Cerebral Microbleed Automatic Detection System Based on the "Deep Learning"

Pingping Fan; Wei Shan; Huajun Yang; Yu Zheng; Zhenzhou Wu; Shang Wei Chan; Qun Wang; Peiyi Gao; Yaou Liu; Kunlun He; Binbin Sui

doi:10.3389/fmed.2022.807443

Cerebral Microbleed Automatic Detection System Based on the "Deep Learning"

Front Med (Lausanne). 2022 Mar 24:9:807443. doi: 10.3389/fmed.2022.807443. eCollection 2022.

Authors

Pingping Fan^{1

2

3}, Wei Shan^{2

4

5}, Huajun Yang^{2

4}, Yu Zheng², Zhenzhou Wu², Shang Wei Chan², Qun Wang^{2

3

5}, Peiyi Gao¹, Yaou Liu^{1

2

4}, Kunlun He^{6

7}, Binbin Sui^{2

3}

Affiliations

¹ Department of Radiology, Beijing Tiantan Hospital, Capital Medical University, Beijing, China.
² National Clinical Research Center for Neurological Diseases, Beijing, China.
³ Tiantan Neuroimaging Center of Excellence, Beijing, China.
⁴ Department of Neurology, Beijing Tiantan Hospital, Capital Medical University, Beijing, China.
⁵ Beijing Institute for Brain Disorders, Beijing, China.
⁶ Laboratory of Translational Medicine, Chinese PLA General Hospital, Beijing, China.
⁷ Key Laboratory of Ministry of Biomedical Engineering and Translational Medicine, People's Liberation Army General Hospital, Beijing, China.

Abstract

Objective: To validate the reliability and efficiency of clinical diagnosis in practice based on a well-established system for the automatic segmentation of cerebral microbleeds (CMBs).

Method: This is a retrospective study based on Magnetic Resonance Imaging-Susceptibility Weighted Imaging (MRI-SWI) datasets from 1,615 patients (median age, 56 years; 1,115 males, 500 females) obtained between September 2018 and September 2019. All patients had been diagnosed with cerebral small vessel disease (CSVD) with clear cerebral microbleeds (CMBs) on MRI-SWI. The patients were divided into training and validation cohorts of 1,285 and 330 patients, respectively, and another 30 patients were used for internal testing. The model training and validation data were labeled layer by layer and rechecked by two neuroradiologists with 15 years of work experience. Afterward, a three-dimensional convolutional neural network (CNN) was applied to the MRI data from the training and validation cohorts to construct a deep learning system (DLS) that was tested with the 72 patients, independent of the aforementioned MRI cohort. The DLS tool was used as a segmentation program for these 72 patients. These results were evaluated and revised by five neuroradiologists and subjected to an output analysis divided into the missed label, incorrect label, and correct label. The interneuroradiologists DLS agreement rate, which was assessed using the interrater agreement kappas test, was used for the quality analysis.

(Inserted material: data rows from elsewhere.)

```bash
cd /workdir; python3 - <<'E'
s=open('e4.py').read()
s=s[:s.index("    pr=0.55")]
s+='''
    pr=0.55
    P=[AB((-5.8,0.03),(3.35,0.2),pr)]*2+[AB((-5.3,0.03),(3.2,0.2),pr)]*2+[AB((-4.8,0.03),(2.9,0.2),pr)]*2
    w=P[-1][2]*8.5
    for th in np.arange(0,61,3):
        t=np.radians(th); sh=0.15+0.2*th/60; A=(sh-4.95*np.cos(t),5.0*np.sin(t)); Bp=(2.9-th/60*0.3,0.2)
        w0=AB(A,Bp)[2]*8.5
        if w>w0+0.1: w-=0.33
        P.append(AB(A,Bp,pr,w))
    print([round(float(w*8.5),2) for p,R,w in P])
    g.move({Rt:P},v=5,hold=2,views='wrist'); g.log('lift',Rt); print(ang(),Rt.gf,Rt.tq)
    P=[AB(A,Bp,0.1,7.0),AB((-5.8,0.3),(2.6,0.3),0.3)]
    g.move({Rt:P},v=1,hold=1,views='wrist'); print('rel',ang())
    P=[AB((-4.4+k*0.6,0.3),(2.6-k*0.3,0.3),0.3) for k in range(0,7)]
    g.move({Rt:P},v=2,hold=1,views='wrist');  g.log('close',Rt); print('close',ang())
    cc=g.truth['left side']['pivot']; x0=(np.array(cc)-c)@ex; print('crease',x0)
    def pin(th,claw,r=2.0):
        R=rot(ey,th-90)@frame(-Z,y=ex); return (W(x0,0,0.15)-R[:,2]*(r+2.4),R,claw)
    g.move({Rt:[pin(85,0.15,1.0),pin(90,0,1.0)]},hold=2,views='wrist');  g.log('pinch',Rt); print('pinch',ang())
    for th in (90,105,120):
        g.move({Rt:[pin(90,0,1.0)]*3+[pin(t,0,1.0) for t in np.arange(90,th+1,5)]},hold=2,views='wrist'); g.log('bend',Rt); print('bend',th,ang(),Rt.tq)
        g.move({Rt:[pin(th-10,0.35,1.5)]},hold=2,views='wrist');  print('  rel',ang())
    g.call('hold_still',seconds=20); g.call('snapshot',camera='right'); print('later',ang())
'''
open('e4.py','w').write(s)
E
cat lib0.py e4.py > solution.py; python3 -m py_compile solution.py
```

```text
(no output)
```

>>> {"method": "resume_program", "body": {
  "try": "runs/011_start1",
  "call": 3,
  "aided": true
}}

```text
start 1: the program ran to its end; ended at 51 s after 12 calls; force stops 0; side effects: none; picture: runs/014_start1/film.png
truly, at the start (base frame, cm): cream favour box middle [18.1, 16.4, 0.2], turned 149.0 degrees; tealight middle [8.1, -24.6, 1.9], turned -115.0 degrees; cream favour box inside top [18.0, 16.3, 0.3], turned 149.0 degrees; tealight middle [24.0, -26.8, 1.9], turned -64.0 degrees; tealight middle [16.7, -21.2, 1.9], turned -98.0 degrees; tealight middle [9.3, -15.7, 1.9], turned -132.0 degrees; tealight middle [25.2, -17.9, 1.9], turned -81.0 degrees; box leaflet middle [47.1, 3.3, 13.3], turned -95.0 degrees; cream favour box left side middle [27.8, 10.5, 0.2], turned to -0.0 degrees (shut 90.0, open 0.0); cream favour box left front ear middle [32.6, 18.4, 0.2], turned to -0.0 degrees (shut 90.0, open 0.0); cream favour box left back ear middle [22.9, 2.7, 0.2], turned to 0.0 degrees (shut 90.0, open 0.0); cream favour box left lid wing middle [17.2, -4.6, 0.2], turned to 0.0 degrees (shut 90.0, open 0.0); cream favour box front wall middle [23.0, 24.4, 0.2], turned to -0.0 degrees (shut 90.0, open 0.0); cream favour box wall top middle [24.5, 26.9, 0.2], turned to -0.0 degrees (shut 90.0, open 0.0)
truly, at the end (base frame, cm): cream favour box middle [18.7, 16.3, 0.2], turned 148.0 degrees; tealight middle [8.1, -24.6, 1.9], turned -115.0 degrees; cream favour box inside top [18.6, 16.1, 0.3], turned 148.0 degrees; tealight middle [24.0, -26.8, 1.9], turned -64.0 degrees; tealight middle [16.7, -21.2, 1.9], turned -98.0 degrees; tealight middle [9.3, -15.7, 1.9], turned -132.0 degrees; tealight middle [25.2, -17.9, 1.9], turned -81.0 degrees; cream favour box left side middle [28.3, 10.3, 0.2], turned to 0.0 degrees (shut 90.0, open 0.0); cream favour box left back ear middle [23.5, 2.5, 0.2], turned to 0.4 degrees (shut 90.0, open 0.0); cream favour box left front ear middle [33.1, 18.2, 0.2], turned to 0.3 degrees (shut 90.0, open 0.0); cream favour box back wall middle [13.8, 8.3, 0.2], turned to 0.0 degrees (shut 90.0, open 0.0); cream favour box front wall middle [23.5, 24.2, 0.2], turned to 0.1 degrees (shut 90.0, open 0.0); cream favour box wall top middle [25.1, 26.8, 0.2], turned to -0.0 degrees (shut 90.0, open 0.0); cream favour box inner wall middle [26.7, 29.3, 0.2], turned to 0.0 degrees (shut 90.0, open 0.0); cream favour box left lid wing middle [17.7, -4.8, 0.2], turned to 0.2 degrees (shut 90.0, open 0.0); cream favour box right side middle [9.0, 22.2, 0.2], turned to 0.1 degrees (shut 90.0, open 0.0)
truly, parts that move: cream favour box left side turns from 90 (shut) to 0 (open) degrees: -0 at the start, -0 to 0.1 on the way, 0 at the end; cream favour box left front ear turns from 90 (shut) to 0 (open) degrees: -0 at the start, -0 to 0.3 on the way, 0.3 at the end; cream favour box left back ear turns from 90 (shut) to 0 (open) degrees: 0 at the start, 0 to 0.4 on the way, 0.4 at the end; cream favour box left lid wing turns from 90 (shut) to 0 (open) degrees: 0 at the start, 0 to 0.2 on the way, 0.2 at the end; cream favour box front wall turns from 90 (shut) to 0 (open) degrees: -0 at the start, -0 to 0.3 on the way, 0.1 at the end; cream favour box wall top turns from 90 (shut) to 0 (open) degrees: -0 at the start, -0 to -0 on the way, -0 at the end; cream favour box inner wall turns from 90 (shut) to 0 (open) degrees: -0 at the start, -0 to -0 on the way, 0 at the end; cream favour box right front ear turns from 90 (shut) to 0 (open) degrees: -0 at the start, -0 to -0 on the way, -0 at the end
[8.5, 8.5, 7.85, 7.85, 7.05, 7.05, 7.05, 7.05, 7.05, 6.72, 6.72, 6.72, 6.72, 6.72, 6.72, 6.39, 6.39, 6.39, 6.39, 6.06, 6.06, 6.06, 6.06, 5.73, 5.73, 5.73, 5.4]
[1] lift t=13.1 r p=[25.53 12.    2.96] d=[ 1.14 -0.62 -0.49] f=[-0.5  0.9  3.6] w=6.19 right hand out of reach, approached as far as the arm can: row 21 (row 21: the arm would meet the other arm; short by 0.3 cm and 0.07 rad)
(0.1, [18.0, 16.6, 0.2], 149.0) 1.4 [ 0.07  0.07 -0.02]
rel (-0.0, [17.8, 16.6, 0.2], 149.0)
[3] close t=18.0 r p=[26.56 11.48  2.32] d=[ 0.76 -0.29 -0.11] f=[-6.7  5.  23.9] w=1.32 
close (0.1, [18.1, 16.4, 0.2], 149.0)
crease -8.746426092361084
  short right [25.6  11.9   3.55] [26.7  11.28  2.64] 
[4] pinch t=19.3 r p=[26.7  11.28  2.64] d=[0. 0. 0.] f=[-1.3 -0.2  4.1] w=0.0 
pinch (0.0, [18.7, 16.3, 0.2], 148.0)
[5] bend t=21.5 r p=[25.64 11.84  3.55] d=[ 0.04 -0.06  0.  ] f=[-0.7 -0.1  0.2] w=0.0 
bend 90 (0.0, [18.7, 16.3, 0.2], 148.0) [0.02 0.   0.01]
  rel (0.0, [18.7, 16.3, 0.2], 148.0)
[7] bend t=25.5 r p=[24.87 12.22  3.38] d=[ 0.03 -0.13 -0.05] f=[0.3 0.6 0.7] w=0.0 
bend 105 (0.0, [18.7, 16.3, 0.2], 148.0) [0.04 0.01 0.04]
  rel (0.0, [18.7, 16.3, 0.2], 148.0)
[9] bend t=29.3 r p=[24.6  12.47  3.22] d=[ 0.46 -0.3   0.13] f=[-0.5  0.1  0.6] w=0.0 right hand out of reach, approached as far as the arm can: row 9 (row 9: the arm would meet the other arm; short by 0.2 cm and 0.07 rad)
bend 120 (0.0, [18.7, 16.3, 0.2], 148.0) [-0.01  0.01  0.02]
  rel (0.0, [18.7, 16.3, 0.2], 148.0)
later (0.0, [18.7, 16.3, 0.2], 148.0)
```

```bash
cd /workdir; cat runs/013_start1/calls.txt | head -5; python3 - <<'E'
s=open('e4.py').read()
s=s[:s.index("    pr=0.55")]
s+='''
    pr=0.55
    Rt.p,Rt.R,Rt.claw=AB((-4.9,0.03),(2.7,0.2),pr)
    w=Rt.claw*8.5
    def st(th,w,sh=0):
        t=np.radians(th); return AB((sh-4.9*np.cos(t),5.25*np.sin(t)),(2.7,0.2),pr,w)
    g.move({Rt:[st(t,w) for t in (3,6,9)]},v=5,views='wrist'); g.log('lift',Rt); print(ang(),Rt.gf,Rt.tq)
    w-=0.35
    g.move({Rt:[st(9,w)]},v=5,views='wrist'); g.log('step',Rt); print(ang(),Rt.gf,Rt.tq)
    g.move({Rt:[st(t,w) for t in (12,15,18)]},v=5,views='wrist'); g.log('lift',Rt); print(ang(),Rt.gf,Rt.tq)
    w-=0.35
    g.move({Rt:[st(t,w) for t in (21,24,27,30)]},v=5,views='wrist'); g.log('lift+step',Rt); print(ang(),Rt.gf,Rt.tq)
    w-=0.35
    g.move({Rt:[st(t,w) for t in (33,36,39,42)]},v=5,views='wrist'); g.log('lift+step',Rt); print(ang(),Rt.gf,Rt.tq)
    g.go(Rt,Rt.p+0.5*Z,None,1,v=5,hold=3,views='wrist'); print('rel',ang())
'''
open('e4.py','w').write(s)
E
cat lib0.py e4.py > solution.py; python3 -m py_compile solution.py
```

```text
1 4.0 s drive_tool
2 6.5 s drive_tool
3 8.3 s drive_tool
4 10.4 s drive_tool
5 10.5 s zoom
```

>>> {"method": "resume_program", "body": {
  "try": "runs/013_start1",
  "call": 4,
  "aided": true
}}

Results: In the detection and segmentation of the CMBs, the DLS achieved a Dice coefficient of 0.72. In the evaluation of the independent clinical data, the neuroradiologists reported that more than 90% of the lesions were directly detected and less than 10% of lesions were incorrectly labeled or the label was missed by our DLS. The kappa value for interneuroradiologist DLS agreement reached 0.79 on average.

Conclusion: Based on the results, the automatic detection and segmentation of CMBs are feasible. The proposed well-trained DLS system might represent a trusted tool for the segmentation and detection of CMB lesions.

Keywords: cerebral microbleed; clinical evaluation; deep learning; neural network; segmentation.